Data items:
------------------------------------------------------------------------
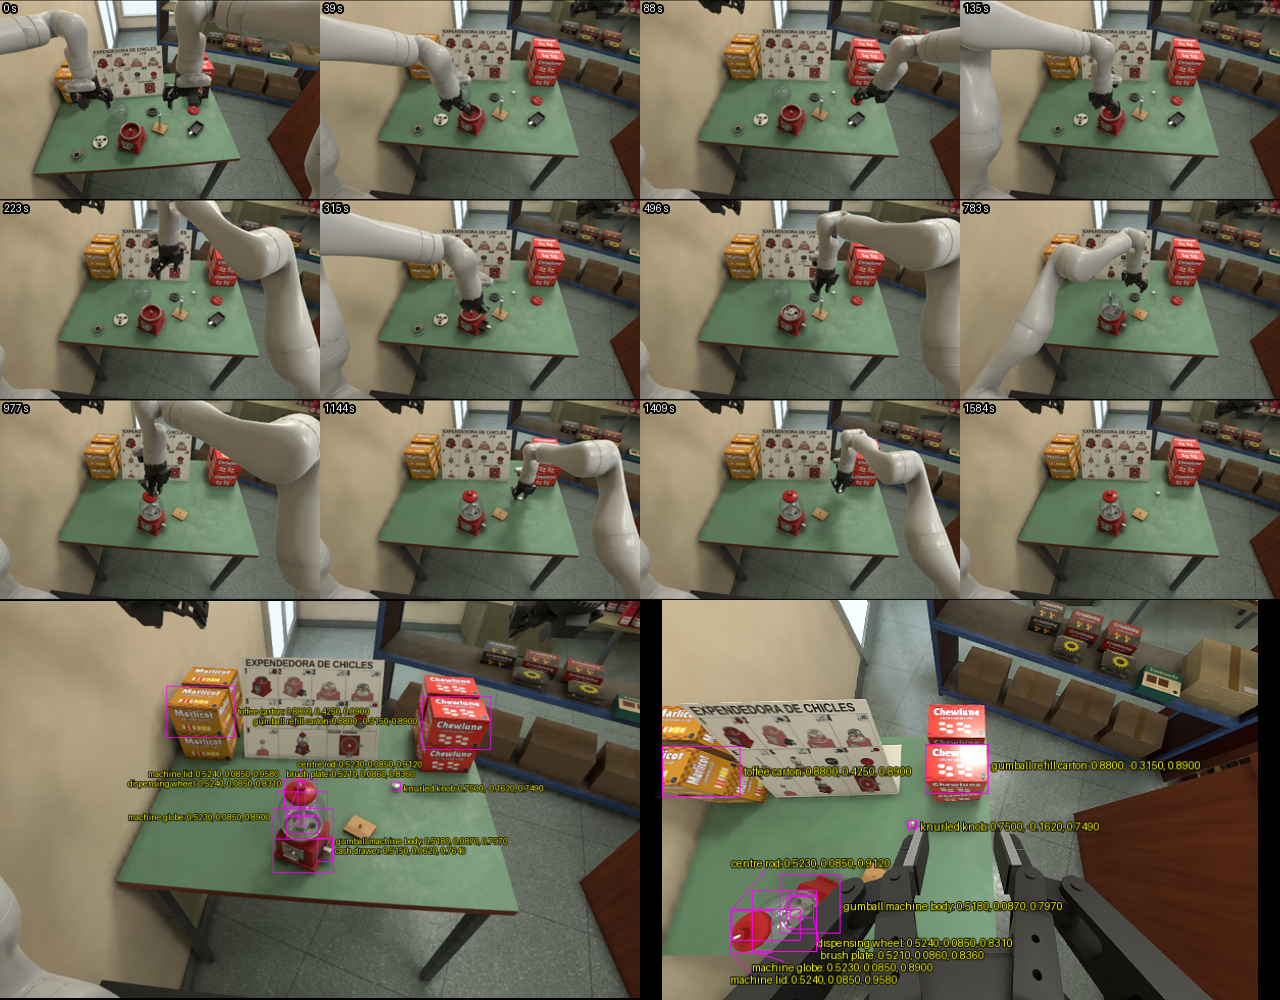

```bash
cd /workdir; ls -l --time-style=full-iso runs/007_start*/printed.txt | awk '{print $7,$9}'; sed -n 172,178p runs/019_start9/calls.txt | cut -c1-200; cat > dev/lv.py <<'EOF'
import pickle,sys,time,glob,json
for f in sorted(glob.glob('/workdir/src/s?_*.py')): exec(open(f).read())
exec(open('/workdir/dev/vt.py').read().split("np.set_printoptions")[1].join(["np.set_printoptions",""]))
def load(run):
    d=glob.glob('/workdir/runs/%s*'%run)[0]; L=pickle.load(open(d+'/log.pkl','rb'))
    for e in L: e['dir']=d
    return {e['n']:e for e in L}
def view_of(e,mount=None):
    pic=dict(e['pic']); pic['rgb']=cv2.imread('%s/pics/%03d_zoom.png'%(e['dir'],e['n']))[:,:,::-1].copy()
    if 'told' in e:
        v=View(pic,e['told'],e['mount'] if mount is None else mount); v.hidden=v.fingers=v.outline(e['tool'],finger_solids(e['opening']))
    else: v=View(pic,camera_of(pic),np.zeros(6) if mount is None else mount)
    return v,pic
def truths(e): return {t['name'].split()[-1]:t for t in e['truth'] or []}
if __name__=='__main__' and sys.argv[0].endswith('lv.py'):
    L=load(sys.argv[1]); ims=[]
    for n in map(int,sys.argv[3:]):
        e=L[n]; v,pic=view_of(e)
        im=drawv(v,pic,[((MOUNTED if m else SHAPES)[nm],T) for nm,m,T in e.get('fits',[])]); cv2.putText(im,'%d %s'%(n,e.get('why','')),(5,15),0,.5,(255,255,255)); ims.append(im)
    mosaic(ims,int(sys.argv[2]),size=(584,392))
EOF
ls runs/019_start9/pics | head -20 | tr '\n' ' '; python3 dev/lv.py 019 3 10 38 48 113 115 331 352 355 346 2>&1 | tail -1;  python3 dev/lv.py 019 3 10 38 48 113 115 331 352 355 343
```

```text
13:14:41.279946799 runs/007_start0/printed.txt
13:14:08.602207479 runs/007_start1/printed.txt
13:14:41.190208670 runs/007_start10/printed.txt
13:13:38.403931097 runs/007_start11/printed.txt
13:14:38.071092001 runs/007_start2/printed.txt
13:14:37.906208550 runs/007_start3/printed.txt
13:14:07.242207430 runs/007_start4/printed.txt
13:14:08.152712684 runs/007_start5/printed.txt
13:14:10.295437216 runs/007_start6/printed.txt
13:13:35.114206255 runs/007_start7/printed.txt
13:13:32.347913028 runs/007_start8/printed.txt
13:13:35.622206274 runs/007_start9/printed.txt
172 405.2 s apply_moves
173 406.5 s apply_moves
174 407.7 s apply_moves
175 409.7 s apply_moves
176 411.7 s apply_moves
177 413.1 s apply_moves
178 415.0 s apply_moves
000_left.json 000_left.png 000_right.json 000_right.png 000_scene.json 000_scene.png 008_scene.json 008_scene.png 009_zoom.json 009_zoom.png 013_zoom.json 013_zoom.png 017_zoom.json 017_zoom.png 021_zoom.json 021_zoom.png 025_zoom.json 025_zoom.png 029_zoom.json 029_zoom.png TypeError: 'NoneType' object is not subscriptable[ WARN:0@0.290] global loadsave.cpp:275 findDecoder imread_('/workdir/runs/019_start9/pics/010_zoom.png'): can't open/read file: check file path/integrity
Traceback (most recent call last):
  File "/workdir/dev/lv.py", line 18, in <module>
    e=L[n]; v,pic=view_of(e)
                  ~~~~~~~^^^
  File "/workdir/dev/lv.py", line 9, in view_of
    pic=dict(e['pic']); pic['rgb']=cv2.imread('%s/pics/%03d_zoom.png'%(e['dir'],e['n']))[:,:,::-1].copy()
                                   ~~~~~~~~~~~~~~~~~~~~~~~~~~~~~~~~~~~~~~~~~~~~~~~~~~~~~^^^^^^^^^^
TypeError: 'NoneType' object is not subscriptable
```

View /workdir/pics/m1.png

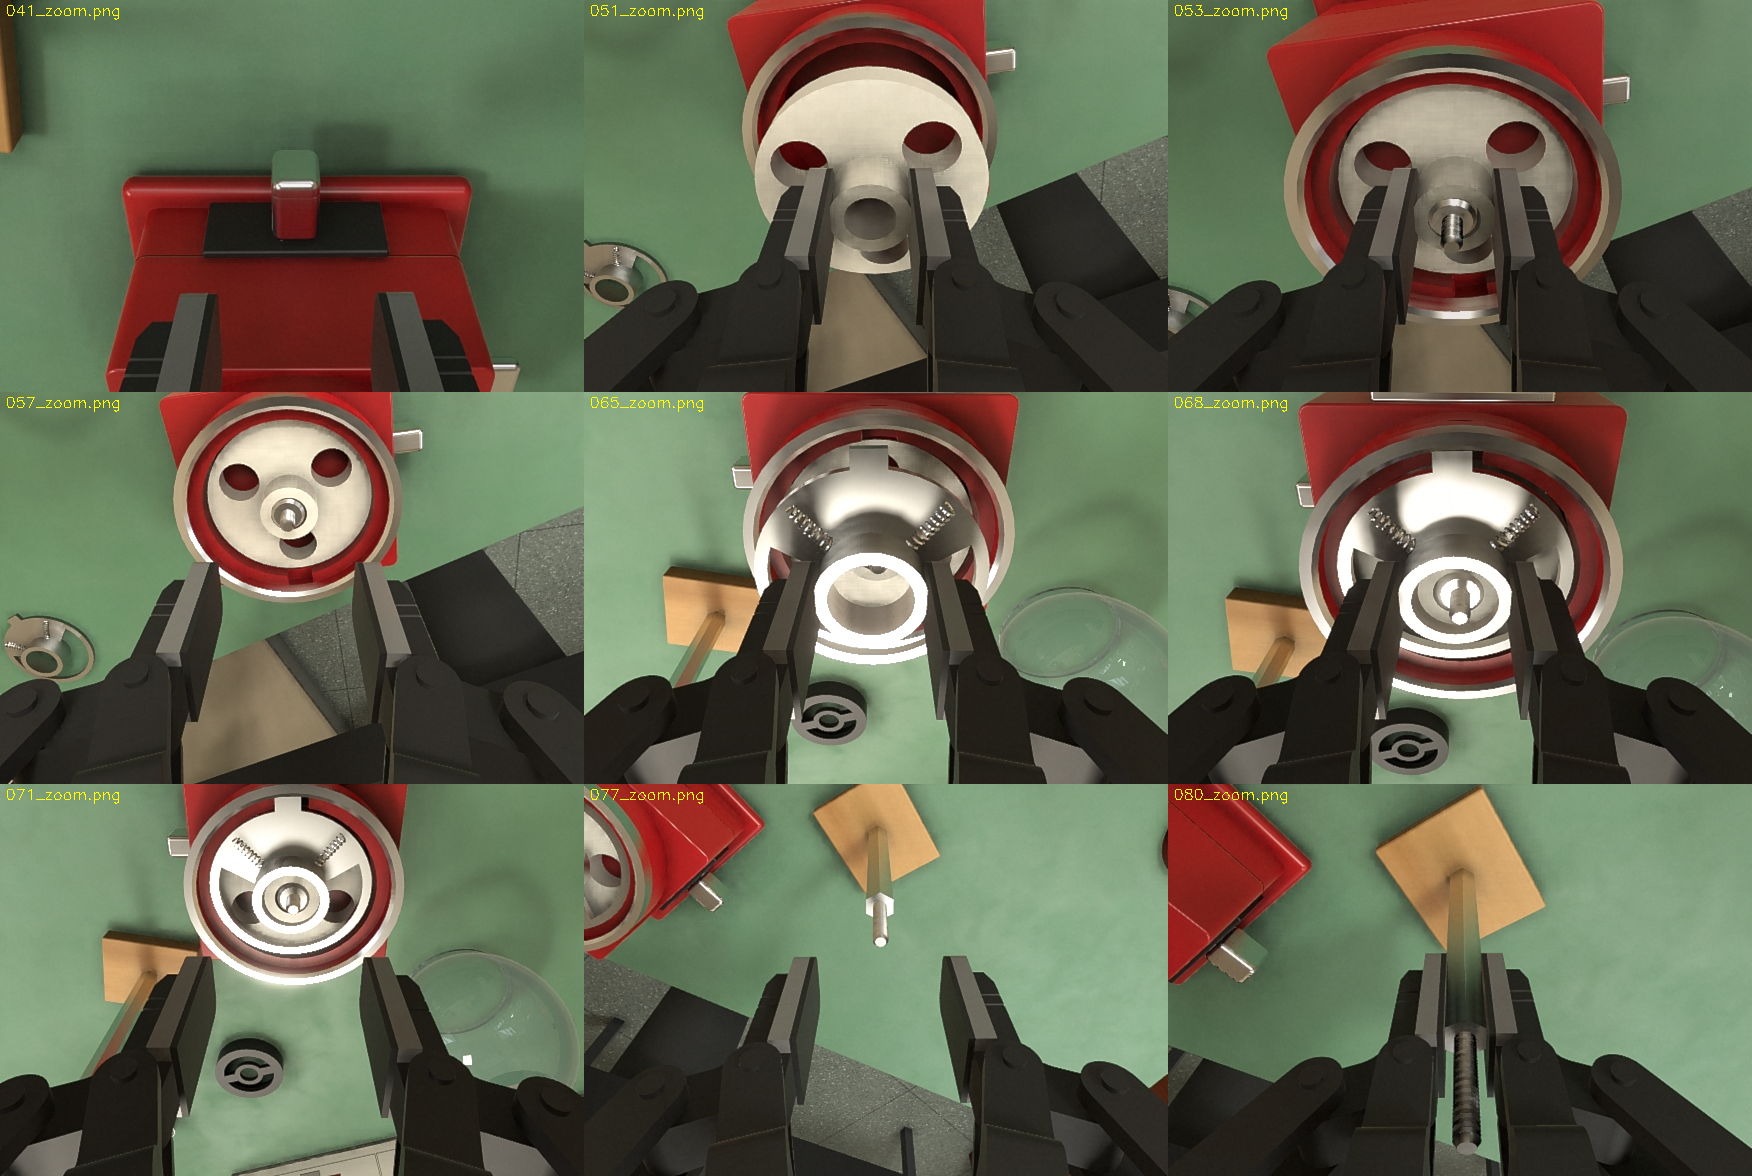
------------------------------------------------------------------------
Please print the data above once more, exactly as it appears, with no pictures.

```bash
cd /workdir; ls -l --time-style=full-iso runs/007_start*/printed.txt | awk '{print $7,$9}'; sed -n 172,178p runs/019_start9/calls.txt | cut -c1-200; cat > dev/lv.py <<'EOF'
import pickle,sys,time,glob,json
for f in sorted(glob.glob('/workdir/src/s?_*.py')): exec(open(f).read())
exec(open('/workdir/dev/vt.py').read().split("np.set_printoptions")[1].join(["np.set_printoptions",""]))
def load(run):
    d=glob.glob('/workdir/runs/%s*'%run)[0]; L=pickle.load(open(d+'/log.pkl','rb'))
    for e in L: e['dir']=d
    return {e['n']:e for e in L}
def view_of(e,mount=None):
    pic=dict(e['pic']); pic['rgb']=cv2.imread('%s/pics/%03d_zoom.png'%(e['dir'],e['n']))[:,:,::-1].copy()
    if 'told' in e:
        v=View(pic,e['told'],e['mount'] if mount is None else mount); v.hidden=v.fingers=v.outline(e['tool'],finger_solids(e['opening']))
    else: v=View(pic,camera_of(pic),np.zeros(6) if mount is None else mount)
    return v,pic
def truths(e): return {t['name'].split()[-1]:t for t in e['truth'] or []}
if __name__=='__main__' and sys.argv[0].endswith('lv.py'):
    L=load(sys.argv[1]); ims=[]
    for n in map(int,sys.argv[3:]):
        e=L[n]; v,pic=view_of(e)
        im=drawv(v,pic,[((MOUNTED if m else SHAPES)[nm],T) for nm,m,T in e.get('fits',[])]); cv2.putText(im,'%d %s'%(n,e.get('why','')),(5,15),0,.5,(255,255,255)); ims.append(im)
    mosaic(ims,int(sys.argv[2]),size=(584,392))
EOF
ls runs/019_start9/pics | head -20 | tr '\n' ' '; python3 dev/lv.py 019 3 10 38 48 113 115 331 352 355 346 2>&1 | tail -1;  python3 dev/lv.py 019 3 10 38 48 113 115 331 352 355 343
```

```text
13:14:41.279946799 runs/007_start0/printed.txt
13:14:08.602207479 runs/007_start1/printed.txt
13:14:41.190208670 runs/007_start10/printed.txt
13:13:38.403931097 runs/007_start11/printed.txt
13:14:38.071092001 runs/007_start2/printed.txt
13:14:37.906208550 runs/007_start3/printed.txt
13:14:07.242207430 runs/007_start4/printed.txt
13:14:08.152712684 runs/007_start5/printed.txt
13:14:10.295437216 runs/007_start6/printed.txt
13:13:35.114206255 runs/007_start7/printed.txt
13:13:32.347913028 runs/007_start8/printed.txt
13:13:35.622206274 runs/007_start9/printed.txt
172 405.2 s apply_moves
173 406.5 s apply_moves
174 407.7 s apply_moves
175 409.7 s apply_moves
176 411.7 s apply_moves
177 413.1 s apply_moves
178 415.0 s apply_moves
000_left.json 000_left.png 000_right.json 000_right.png 000_scene.json 000_scene.png 008_scene.json 008_scene.png 009_zoom.json 009_zoom.png 013_zoom.json 013_zoom.png 017_zoom.json 017_zoom.png 021_zoom.json 021_zoom.png 025_zoom.json 025_zoom.png 029_zoom.json 029_zoom.png TypeError: 'NoneType' object is not subscriptable[ WARN:0@0.290] global loadsave.cpp:275 findDecoder imread_('/workdir/runs/019_start9/pics/010_zoom.png'): can't open/read file: check file path/integrity
Traceback (most recent call last):
  File "/workdir/dev/lv.py", line 18, in <module>
    e=L[n]; v,pic=view_of(e)
                  ~~~~~~~^^^
  File "/workdir/dev/lv.py", line 9, in view_of
    pic=dict(e['pic']); pic['rgb']=cv2.imread('%s/pics/%03d_zoom.png'%(e['dir'],e['n']))[:,:,::-1].copy()
                                   ~~~~~~~~~~~~~~~~~~~~~~~~~~~~~~~~~~~~~~~~~~~~~~~~~~~~~^^^^^^^^^^
TypeError: 'NoneType' object is not subscriptable
```

View /workdir/pics/m1.png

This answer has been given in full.